What would the Year of the Pig be without, well, pigs? Over one billion Chinese are about to find out, as the auspicious new year will be heralded on Chinese television without images of this year’s annual animal. Why the reason for the self-censorship? Officially (at least), the reason is that Chinese authorities have suddenly developed a sensitivity for the country’s Muslim population, estimated to be fewer than 2% of China’s population (about 20 million). Never mind the fact that Muslims have been present in China for over a millennium (the Niujie Mosque in Beijing is over 1000 years old) and have thus been through over 80 “Year of the Pig” festivities with no incidents of porcine protest.

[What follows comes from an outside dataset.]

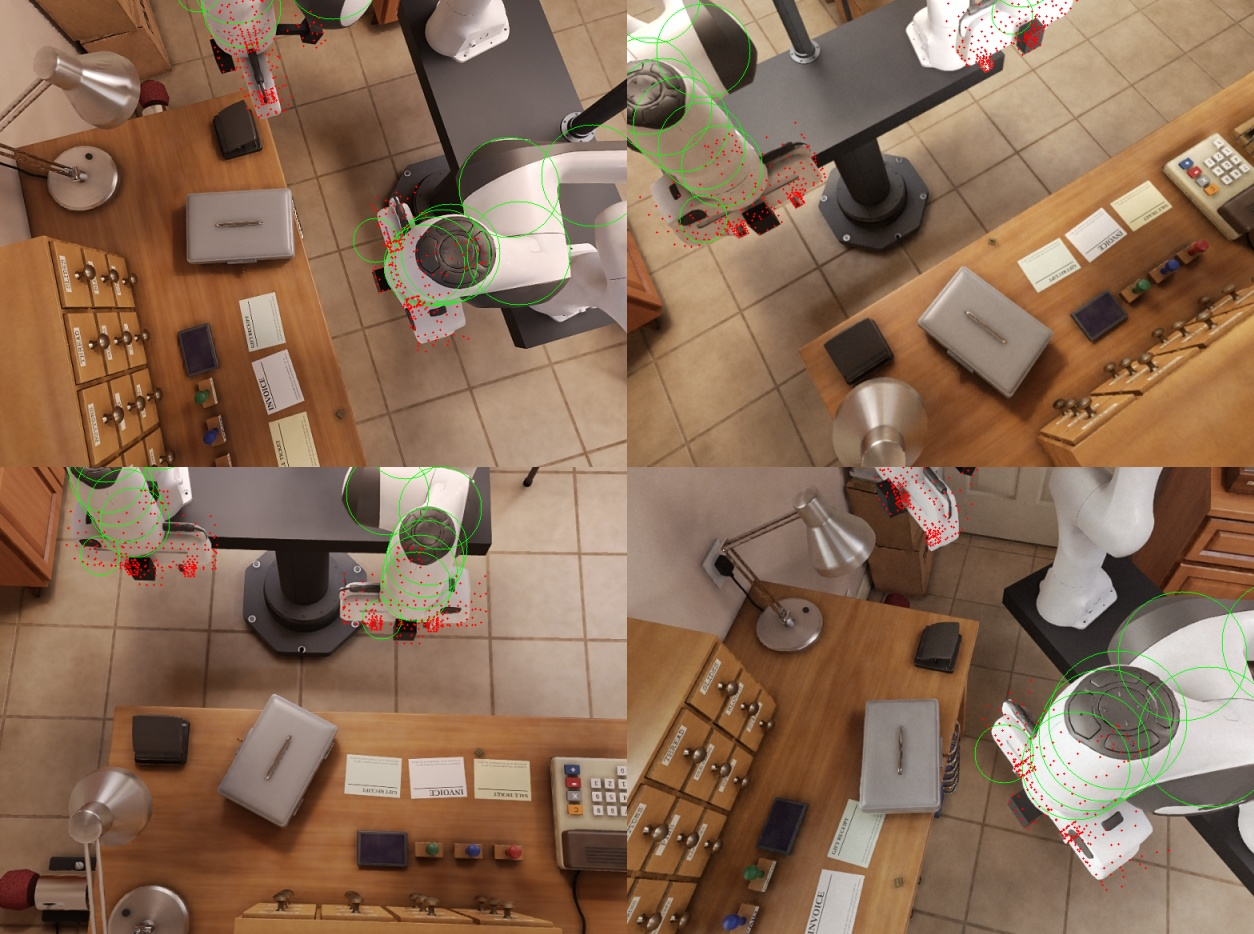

So why is China making such a drastic curtailment of what many Chinese see as an auspicious and celebratory event? Looking behind the official answer of respect for religious minorities (“Due to concern over ethnic and cultural habits, we will keep the pig image away from the screen,” said an unnamed CCTV official) reveals a China that is desparately trying to court public opinion, for many reasons. Internally, the move is seen by some as a means of splitting Muslim opposition to the crackdown on northwestern China’s Uighur minority, and some are clearly buying in to it. “Although we comprise fewer than 2 per cent of China’s population, this ban shows how much the Government respects us,” said Huo Engjie, director of the Minorities Association in Shanghai. “It’s very moving.”
Others aren’t so convinced. “The Chinese government is using 9/11 as an opportunity to persecute [the Uighur minority],” said Alim Seytoff, secretary-general of the Uighur-American Association in Washington, DC, citing a continuing crackdown on separatist (the Chinese government says “terrorist”) activity in Xinjiang (the other, lesser-known “Tibet”), where last week 18 Muslims were slain by Chinese troops. A Canadian imam, Huseyin Celil – also a Uighur – has been jailed in China since last year, branded a “terrorist.” Because evidence has not yet been made available to Canadian authorities, relations have been strained between those two countries.
Beyond the internal issues, China’s thirst for energy has compelled it to make gestures to oil-rich Muslims states (along with recently intensified comment against the Iraq war). “China’s Muslims have run into insensitivity all right,” concludes an editorial by Investor’s Business Daily. “But it hasn’t come from the Chinese celebrating pig images. It has come from China’s government.” Feng shui specialists have noted that this Year of the Pig “will not be very peaceful.” Many of China’s Muslims could already see it coming.
Shahed Amanullah is editor-in-chief of altmuslim.com.